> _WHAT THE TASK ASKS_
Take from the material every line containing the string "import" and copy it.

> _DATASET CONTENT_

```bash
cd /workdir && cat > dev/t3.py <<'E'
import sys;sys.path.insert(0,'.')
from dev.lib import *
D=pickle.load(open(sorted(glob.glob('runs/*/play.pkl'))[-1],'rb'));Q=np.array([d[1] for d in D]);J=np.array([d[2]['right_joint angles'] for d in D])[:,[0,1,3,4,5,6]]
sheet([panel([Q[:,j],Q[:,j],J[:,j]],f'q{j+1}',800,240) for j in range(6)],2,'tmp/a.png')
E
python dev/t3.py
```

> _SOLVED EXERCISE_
import sys;sys.path.insert(0,'.')
from dev.lib import *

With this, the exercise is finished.